Орфан сказал, нужно настроиться на волну. Нужно расслабиться. Я включил телевизор, отрегулировал громкость так, чтобы не было слышно, что там говорят, но было ощущение толпы рядом. Шло какое-то шоу талантов, иными словами, телевизионный цирк. Взял в руки фотографию Бориса Аркадьевича Силачко.
Он был похож на огромного престарелого свина: маленькие глазки, глупая и уверенная улыбка, грузное туловище, растекшееся по столу, как подтаявший пломбир. Затем я взглянул на текстовое описание: “Жадный, наглый, уверенный, настойчивый. Сделал свое состояние на перепродаже заводов. Есть жена и четверо детей, а также две любовницы, о которых жена в курсе”.
Не самое информативное описание, подумал я. Тем не менее, я постарался встать на его место. Постарался представить себе, как этот человек продвигался по службе, как он создавал свою империю – будучи жадным, наглым, уверенным и настойчивым. Представил себя рядом с ним – наверняка он воняет, и смех его похож на визг свиньи. Взглянул в его глазки – и увидел там совершенную пустоту. Подумав, что я достиг нужного состояния, я начал писать.

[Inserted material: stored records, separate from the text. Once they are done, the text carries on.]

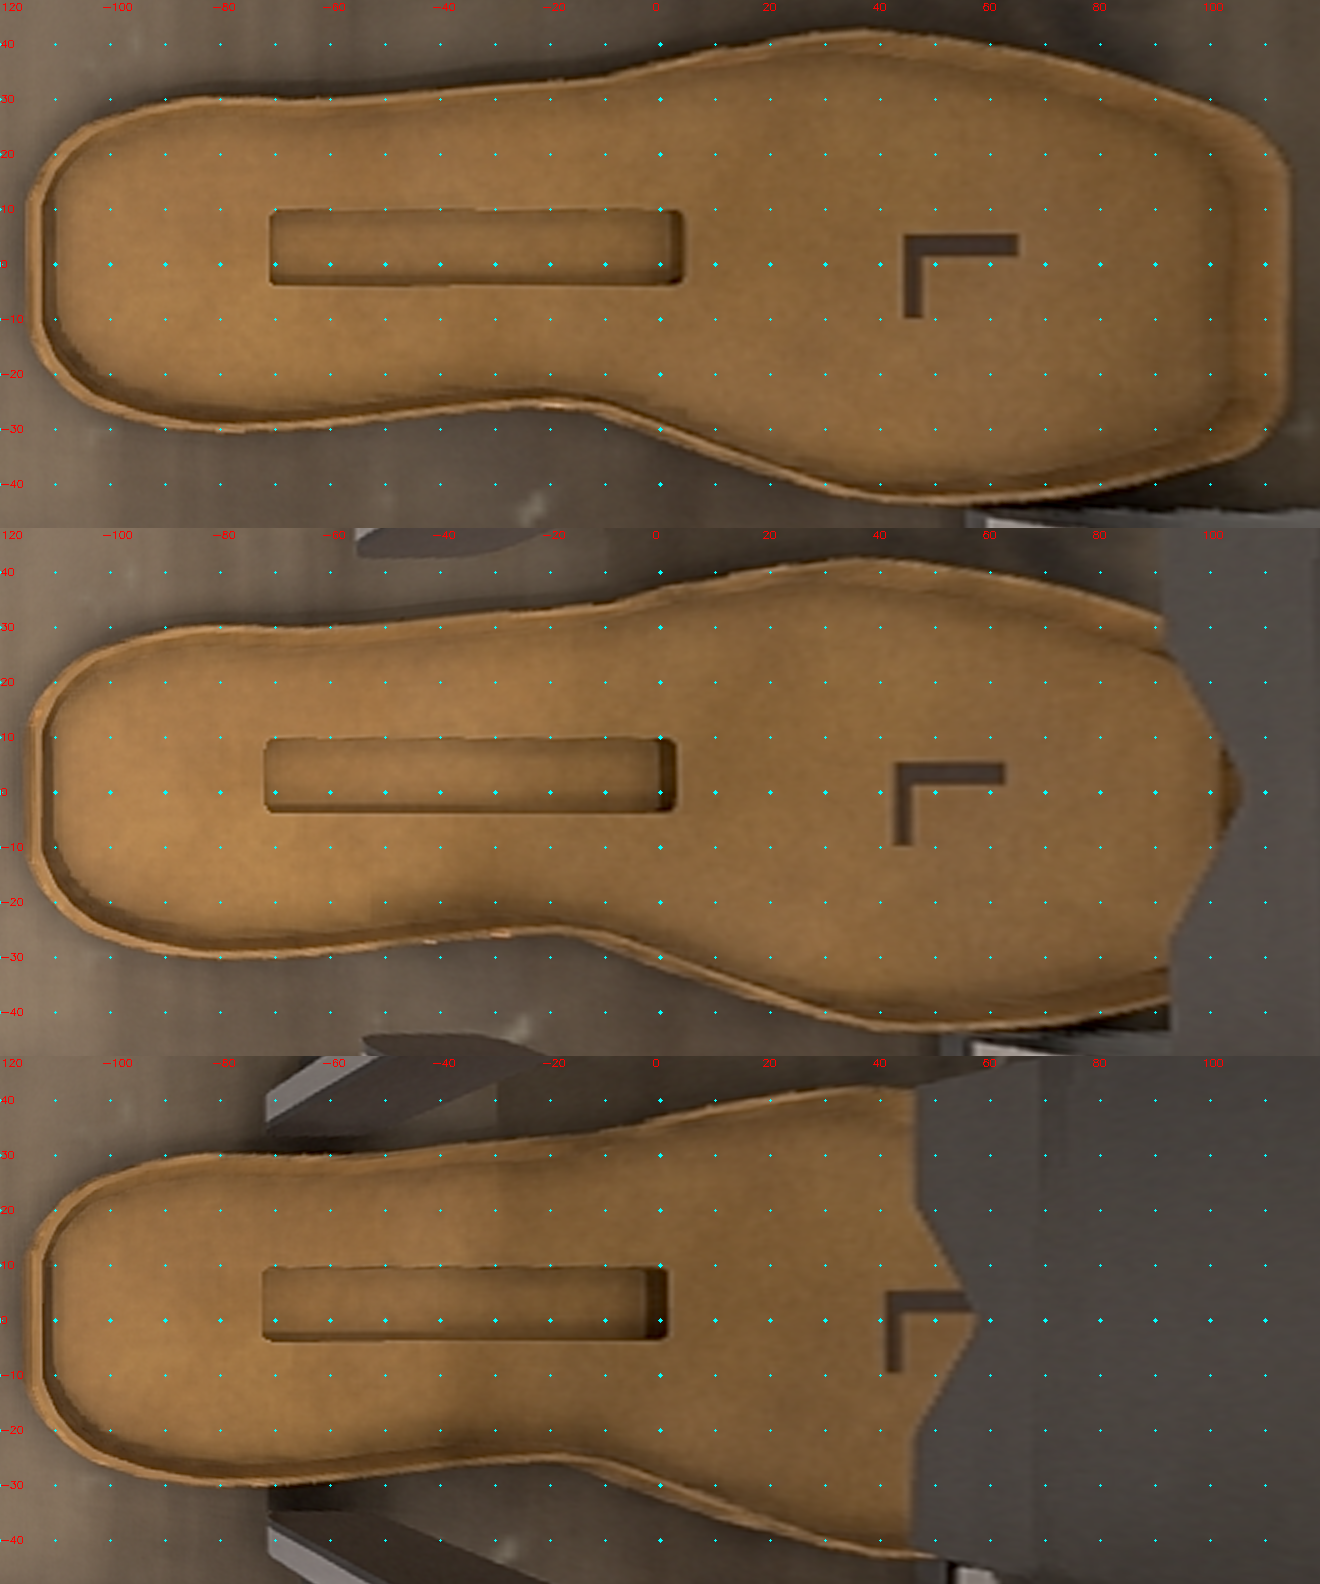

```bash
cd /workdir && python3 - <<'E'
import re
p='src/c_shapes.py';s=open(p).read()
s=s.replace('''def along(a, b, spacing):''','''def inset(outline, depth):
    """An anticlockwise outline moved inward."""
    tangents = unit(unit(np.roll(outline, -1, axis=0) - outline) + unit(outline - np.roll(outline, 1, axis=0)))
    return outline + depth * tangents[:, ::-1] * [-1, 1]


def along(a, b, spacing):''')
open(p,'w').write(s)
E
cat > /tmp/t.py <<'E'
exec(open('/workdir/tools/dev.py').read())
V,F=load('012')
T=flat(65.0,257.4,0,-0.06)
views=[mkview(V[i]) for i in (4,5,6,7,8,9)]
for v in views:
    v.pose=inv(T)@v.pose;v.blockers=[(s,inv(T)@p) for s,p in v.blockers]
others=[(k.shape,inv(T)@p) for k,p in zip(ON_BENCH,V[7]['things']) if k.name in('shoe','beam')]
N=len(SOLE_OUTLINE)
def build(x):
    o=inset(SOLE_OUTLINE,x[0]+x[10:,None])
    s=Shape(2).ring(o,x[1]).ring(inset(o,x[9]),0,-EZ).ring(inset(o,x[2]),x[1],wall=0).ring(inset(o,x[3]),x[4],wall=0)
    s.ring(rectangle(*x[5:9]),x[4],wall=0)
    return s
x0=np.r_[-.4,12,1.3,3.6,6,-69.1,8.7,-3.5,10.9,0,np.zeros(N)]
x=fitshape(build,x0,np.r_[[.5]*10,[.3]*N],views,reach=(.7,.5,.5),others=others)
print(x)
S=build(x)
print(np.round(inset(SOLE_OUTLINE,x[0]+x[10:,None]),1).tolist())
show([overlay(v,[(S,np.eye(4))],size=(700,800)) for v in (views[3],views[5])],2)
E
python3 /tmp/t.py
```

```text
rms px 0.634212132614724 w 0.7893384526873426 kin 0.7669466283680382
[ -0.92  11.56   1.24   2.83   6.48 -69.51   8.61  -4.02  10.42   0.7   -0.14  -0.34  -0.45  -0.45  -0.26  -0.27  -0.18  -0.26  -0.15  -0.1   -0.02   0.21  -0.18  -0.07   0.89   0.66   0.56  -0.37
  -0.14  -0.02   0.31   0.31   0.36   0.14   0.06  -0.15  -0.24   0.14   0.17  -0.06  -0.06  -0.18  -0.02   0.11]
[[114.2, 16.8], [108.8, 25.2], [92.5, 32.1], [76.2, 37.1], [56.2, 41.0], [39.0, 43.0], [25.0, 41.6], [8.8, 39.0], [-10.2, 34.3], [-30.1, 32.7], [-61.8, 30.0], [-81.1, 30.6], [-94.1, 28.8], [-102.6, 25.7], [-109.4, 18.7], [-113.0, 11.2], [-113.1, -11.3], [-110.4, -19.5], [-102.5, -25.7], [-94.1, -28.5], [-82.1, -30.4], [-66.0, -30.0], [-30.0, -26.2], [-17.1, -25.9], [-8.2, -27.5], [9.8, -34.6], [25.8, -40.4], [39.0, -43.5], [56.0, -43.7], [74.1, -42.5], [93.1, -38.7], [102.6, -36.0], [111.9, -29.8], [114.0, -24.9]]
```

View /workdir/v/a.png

Спустя три часа, отложив в сторону исписанные листы бумаги, я решил отдохнуть. И вдруг мне снова почудилось, как это уже было сегодня в офисе, будто я потерял часть какой-то невосполнимой энергии. Но никаких побочных эффектов, кроме отголоска внутренней печали, я не почувствовал. Восстановится ли она к завтрашнему рабочему дню? Хотелось надеяться на это. В очередной раз приложил усилие, чтобы не углубиться в ощущение беспросветной абсурдности своей работы. Кажется, удалось.
Мне вспомнился мой визит в книжный магазин, и вдруг захотелось глянуть на свои рисунки, которые я рисовал тогда, когда еще был полон желания следовать своей мечте. Я даже зачем-то сложил их в отдельную папку и похоронил в одном из шкафов – нужно только вспомнить, в каком именно.
Спустя сорок минут папка нашлась. Улыбнувшись, как старик у камина, которого внуки попросили припомнить события давно минувших дней, я стал разбирать свои рисунки.